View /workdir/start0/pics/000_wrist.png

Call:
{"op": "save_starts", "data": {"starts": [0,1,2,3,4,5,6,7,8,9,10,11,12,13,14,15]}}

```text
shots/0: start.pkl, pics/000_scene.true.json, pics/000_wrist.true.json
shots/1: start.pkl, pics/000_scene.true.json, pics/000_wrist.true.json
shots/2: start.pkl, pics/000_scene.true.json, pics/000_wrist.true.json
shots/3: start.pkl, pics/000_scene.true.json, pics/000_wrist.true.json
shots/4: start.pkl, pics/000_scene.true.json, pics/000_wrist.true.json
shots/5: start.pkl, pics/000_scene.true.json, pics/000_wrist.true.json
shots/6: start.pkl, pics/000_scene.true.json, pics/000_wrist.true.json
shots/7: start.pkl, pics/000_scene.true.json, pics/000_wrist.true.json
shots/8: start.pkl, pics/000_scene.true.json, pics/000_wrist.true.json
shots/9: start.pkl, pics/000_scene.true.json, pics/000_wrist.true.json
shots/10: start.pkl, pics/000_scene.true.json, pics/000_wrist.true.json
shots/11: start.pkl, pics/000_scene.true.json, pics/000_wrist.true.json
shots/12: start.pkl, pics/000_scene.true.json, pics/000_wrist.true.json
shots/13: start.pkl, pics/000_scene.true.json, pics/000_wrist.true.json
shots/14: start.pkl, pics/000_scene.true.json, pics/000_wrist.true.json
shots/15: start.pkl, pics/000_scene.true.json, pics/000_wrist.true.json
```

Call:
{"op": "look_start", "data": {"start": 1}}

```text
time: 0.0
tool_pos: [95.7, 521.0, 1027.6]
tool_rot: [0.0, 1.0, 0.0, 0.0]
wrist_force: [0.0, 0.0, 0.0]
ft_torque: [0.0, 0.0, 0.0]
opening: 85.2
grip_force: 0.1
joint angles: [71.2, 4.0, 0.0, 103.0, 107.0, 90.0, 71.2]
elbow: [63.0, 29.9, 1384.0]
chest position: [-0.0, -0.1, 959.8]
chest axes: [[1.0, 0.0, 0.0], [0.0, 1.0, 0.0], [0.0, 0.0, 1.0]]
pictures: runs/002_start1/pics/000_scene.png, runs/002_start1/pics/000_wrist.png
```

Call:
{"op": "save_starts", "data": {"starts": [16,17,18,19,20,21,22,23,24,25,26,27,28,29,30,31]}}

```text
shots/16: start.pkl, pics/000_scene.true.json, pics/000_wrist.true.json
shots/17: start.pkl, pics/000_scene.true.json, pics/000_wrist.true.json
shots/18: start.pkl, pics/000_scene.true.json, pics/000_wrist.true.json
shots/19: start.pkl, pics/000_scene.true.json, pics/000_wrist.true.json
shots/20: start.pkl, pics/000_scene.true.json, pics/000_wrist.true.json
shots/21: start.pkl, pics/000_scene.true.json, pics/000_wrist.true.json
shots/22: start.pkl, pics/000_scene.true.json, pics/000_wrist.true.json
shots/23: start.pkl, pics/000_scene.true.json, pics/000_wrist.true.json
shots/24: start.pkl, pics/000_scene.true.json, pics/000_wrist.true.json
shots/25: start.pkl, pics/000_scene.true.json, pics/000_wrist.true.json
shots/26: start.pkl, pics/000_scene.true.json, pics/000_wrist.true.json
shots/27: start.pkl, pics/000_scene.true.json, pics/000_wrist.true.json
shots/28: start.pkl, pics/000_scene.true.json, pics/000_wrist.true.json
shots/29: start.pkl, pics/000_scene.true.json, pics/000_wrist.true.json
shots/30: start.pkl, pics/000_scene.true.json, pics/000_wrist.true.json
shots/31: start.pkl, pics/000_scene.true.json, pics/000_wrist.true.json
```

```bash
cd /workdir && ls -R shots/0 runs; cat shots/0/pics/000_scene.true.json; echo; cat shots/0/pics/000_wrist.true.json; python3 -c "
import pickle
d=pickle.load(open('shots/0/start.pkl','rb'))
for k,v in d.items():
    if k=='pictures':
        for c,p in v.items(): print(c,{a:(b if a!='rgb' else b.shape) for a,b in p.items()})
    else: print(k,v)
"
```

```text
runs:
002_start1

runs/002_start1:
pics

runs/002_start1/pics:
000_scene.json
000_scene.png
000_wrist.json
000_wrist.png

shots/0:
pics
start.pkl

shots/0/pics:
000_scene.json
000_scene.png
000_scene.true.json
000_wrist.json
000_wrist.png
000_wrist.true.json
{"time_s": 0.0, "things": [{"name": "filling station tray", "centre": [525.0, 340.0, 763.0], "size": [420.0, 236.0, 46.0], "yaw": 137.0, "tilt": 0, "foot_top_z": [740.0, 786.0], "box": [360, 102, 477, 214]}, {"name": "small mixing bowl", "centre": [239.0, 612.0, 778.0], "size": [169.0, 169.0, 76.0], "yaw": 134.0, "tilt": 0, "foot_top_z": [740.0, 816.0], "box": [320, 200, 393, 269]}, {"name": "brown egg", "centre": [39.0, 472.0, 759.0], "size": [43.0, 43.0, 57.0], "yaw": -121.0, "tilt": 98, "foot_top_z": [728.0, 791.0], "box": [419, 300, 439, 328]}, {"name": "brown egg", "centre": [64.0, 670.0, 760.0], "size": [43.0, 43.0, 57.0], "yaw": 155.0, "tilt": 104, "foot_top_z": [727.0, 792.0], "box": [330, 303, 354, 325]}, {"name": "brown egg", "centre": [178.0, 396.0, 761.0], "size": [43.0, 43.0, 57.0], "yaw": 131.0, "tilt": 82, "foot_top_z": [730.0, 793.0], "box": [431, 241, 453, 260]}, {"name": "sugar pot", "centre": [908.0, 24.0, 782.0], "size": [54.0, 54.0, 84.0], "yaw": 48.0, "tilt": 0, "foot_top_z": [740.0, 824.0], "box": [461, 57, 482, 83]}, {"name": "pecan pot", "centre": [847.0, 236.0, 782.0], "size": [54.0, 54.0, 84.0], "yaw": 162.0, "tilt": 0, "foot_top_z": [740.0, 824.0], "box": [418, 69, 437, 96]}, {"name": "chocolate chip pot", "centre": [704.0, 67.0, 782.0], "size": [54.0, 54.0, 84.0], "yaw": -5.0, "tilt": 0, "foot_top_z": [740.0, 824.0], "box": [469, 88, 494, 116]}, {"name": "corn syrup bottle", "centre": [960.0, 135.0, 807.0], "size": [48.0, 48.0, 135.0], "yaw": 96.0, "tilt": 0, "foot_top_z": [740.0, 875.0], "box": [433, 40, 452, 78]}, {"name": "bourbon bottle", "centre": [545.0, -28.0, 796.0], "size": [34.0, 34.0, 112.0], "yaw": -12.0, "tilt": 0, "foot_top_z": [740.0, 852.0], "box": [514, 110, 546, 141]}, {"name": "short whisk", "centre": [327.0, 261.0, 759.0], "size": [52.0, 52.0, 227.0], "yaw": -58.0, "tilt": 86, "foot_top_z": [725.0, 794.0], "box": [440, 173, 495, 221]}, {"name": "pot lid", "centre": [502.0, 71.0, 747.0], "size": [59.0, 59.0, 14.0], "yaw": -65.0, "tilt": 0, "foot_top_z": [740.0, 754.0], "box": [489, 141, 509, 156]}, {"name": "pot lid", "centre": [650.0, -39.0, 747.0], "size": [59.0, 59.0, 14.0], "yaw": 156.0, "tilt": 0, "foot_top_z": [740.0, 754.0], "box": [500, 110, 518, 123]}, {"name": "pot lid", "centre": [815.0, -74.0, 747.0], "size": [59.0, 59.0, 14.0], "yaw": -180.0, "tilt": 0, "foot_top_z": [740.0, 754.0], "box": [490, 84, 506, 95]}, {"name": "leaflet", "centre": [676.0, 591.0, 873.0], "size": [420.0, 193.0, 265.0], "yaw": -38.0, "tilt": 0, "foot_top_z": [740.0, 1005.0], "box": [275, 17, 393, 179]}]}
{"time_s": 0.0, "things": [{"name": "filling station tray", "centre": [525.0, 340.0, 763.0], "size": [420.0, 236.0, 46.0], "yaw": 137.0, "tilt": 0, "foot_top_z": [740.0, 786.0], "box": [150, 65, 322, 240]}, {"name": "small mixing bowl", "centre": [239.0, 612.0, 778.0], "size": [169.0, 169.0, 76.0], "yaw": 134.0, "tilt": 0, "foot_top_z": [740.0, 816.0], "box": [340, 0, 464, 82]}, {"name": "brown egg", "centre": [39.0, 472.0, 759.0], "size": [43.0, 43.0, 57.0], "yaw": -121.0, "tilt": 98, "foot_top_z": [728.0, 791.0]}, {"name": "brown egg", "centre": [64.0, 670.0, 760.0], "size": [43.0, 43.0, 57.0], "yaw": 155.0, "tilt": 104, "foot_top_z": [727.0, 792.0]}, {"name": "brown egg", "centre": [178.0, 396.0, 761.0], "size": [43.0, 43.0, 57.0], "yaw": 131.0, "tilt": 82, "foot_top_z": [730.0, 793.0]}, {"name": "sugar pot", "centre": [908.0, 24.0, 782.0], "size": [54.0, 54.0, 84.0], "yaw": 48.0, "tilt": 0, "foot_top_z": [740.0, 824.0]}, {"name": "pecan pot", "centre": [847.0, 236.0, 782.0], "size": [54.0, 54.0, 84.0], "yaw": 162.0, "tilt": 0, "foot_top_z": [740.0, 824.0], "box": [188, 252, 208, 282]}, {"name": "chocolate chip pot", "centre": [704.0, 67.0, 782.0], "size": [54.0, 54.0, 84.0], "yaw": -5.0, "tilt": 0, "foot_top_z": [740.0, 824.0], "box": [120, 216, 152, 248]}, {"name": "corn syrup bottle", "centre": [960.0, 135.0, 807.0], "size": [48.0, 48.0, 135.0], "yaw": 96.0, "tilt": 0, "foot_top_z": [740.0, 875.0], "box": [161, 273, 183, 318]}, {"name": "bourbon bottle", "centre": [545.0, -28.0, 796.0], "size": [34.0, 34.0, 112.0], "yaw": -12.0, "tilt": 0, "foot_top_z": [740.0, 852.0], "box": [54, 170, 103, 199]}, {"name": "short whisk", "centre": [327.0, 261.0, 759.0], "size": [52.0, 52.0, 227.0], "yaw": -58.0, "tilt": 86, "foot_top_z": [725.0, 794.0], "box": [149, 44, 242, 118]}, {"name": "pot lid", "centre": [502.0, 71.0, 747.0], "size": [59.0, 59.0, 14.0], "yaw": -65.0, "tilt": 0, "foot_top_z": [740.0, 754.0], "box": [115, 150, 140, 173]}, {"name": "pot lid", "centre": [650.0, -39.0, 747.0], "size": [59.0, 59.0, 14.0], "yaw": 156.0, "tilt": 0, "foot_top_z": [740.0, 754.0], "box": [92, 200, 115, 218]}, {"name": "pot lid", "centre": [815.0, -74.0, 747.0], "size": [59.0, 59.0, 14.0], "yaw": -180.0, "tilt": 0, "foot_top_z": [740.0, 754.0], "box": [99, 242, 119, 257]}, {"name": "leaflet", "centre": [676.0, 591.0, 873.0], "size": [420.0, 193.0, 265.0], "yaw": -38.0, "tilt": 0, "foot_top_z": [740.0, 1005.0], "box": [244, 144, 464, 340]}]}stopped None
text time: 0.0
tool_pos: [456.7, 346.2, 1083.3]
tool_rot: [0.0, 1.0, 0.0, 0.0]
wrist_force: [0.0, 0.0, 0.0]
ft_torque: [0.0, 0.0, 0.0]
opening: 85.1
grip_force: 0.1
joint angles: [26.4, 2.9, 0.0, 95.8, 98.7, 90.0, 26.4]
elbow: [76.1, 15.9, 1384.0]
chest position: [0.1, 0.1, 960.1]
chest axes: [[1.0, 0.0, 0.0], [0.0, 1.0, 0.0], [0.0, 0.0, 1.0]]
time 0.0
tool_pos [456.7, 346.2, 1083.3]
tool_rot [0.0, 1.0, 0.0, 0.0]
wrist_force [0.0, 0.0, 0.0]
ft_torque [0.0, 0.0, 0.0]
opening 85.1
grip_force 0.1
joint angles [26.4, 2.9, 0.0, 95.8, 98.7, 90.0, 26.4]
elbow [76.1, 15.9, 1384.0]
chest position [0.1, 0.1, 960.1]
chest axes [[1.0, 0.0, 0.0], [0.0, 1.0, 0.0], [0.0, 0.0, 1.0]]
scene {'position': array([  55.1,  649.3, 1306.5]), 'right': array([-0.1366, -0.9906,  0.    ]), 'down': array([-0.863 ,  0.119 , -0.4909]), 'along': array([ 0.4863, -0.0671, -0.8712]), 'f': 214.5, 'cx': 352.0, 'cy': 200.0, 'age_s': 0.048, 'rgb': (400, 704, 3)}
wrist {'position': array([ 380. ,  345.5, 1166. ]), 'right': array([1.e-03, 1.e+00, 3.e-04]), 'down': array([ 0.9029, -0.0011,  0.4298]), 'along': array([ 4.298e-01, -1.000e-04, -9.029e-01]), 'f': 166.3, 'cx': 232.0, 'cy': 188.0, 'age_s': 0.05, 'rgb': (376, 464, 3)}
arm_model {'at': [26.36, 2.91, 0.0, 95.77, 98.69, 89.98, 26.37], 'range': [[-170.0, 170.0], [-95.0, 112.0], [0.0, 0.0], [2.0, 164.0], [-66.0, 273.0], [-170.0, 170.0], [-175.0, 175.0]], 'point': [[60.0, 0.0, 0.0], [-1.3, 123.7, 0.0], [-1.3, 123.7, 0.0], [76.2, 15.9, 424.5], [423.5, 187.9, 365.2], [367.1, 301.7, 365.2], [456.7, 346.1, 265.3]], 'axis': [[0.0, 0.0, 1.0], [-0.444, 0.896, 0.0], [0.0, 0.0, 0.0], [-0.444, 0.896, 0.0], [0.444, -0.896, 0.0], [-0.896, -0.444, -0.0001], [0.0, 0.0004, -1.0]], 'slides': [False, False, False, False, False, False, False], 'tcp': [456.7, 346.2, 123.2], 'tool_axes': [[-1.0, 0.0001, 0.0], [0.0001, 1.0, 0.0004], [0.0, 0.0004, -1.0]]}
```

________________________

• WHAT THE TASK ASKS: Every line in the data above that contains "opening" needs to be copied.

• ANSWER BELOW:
opening: 85.2
opening: 85.1
opening 85.1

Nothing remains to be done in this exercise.